There is no universal standard for this yet. Some teams place continuous authorization in front of high-risk APIs only, while others use it across an entire service mesh or agent platform. The right pattern depends on latency tolerance, policy maturity, and whether the workload can tolerate short-lived credentials. For batch jobs, CI/CD runners, and autonomous agents, standing privilege is often the wrong default because the task is narrow and the execution window is brief. For human admins, PAM remains valuable because approval, ticketing, and session controls still reduce misuse.

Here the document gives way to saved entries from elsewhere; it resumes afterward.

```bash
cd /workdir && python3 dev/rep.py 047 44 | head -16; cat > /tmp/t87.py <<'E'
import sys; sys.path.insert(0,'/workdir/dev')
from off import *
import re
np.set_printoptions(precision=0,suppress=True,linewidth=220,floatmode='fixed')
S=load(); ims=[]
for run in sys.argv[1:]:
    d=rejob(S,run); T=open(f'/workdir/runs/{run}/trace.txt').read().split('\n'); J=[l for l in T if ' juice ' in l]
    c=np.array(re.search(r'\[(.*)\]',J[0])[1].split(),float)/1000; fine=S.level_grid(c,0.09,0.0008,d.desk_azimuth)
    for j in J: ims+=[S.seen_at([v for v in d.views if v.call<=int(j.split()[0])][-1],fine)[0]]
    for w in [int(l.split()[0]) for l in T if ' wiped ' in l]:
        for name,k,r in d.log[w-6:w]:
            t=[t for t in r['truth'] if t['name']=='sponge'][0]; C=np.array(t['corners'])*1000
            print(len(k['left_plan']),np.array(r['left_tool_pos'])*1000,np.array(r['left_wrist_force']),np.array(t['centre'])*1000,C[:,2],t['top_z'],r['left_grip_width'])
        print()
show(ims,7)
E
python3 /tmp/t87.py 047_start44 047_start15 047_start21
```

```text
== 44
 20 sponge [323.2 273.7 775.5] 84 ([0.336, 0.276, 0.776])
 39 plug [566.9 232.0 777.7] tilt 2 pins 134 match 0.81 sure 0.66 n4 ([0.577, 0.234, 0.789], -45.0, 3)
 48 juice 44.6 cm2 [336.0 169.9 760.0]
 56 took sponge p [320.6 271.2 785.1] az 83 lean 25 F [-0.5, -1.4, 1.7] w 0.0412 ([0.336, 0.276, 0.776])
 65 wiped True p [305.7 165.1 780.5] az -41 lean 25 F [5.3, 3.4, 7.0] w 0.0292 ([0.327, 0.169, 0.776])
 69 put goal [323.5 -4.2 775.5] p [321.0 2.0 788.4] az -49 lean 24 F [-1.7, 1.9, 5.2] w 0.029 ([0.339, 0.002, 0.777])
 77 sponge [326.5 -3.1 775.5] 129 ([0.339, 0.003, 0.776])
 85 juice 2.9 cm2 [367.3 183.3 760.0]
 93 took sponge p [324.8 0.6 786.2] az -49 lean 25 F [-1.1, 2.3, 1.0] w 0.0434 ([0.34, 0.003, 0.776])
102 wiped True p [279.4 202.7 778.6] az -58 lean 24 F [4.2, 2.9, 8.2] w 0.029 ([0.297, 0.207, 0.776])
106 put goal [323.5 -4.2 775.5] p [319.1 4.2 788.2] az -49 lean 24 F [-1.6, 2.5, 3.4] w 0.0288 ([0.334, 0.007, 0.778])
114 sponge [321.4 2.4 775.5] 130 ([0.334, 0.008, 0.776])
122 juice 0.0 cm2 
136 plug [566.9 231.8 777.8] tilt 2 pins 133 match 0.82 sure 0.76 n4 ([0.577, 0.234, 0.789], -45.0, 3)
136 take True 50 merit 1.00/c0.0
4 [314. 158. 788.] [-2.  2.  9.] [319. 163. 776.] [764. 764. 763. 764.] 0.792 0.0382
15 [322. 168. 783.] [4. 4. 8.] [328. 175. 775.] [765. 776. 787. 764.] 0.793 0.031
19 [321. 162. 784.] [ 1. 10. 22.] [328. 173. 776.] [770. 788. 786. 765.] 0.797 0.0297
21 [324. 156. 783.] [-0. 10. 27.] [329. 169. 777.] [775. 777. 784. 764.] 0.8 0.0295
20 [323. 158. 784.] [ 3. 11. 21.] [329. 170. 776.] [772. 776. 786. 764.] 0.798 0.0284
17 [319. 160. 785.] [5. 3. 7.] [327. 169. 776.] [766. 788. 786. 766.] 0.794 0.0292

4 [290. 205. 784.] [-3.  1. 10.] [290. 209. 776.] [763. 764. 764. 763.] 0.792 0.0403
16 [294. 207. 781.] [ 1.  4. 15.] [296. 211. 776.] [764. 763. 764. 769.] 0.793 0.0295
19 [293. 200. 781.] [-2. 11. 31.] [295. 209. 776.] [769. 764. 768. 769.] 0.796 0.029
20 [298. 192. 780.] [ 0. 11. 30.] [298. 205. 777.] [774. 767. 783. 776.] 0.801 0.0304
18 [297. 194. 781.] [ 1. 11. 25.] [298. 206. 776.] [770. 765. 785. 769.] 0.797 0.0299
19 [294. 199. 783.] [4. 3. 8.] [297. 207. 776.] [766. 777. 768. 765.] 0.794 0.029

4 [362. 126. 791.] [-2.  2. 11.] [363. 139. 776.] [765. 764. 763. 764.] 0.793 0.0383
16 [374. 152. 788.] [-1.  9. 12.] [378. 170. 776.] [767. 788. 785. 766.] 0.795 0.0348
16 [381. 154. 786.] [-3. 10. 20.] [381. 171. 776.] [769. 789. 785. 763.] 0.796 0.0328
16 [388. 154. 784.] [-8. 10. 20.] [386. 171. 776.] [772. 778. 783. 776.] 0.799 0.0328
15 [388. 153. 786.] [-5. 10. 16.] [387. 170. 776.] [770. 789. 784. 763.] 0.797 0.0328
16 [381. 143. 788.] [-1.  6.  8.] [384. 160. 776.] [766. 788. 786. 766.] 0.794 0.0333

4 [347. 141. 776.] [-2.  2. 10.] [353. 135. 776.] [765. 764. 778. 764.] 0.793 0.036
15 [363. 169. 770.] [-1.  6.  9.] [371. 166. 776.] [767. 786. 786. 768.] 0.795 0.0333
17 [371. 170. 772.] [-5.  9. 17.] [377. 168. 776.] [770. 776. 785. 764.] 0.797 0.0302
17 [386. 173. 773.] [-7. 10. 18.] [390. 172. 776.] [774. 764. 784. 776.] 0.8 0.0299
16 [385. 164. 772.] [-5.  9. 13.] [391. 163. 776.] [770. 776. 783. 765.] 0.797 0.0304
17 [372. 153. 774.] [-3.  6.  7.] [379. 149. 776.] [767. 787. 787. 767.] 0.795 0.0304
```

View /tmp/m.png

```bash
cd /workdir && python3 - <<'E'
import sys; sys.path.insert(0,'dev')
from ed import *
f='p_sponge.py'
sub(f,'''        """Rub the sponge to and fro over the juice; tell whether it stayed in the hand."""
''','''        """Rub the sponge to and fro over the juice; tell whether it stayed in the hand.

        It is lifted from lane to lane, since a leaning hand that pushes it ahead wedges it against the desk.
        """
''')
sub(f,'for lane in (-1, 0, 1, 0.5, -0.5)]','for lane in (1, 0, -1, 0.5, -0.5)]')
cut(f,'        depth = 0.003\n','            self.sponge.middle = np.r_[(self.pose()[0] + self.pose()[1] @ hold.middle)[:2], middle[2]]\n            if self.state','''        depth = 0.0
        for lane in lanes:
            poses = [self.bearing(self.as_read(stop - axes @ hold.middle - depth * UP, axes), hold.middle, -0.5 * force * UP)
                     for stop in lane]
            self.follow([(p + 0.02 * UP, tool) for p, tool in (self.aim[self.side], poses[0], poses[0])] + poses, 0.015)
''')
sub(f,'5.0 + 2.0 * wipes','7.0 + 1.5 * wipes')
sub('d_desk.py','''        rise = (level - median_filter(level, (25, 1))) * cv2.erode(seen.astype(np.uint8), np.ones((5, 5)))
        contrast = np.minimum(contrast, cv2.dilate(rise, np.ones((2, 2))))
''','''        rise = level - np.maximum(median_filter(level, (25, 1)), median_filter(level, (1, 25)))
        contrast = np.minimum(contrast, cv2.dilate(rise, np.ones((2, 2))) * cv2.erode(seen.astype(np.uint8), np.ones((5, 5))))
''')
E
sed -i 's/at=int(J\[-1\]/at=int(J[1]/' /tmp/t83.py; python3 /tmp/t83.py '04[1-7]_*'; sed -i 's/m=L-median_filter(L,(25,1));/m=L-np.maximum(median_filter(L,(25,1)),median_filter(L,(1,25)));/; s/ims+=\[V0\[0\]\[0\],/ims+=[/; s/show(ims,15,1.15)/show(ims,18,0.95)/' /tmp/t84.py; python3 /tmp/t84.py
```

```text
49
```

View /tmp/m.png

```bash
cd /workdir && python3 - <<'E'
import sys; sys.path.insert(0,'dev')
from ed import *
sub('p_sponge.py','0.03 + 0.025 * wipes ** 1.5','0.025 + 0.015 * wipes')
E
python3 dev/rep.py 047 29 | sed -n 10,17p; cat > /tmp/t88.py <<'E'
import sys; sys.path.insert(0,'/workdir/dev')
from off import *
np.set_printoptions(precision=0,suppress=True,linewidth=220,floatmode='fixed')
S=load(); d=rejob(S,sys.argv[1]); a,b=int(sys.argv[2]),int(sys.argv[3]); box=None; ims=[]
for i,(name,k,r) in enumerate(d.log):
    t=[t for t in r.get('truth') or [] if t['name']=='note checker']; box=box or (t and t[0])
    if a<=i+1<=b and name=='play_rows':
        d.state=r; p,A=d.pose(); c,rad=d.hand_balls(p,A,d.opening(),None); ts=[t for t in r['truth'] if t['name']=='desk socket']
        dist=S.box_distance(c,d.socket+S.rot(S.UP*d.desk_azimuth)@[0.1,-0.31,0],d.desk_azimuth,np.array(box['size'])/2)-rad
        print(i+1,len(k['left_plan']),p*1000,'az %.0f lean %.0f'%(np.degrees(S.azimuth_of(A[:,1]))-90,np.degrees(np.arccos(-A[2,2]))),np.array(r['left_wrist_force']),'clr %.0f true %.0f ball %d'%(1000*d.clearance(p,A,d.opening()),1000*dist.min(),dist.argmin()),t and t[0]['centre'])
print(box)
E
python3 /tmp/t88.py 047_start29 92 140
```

Where teams get into trouble is assuming that a privileged session is safe simply because it was approved. The better question is whether the access should still exist at the exact moment the action is requested. In environments with multi-step agents, chained tool calls, or rapid privilege escalation paths, pre-approved access can become stale within minutes, which makes runtime policy checks the safer control point.

Standards & Framework Alignment

This section maps relevant standards and security frameworks to the operational risks and controls described in this guidance.

OWASP Non-Human Identity Top 10 address the attack and risk surface, while NIST CSF 2.0 and NIST AI RMF set the governance and control requirements practitioners need to meet.

Framework Control / Reference Relevance
OWASP Non-Human Identity Top 10 NHI-03 Addresses excessive privilege and poor revocation for non-human identities.
NIST CSF 2.0 PR.AC-4 Directly supports least-privilege access decisions and entitlement review.
NIST AI RMF Continuous authorization for autonomous agents is a risk-governance decision at runtime.

Apply least-privilege checks to privileged accounts and revalidate access on a routine basis.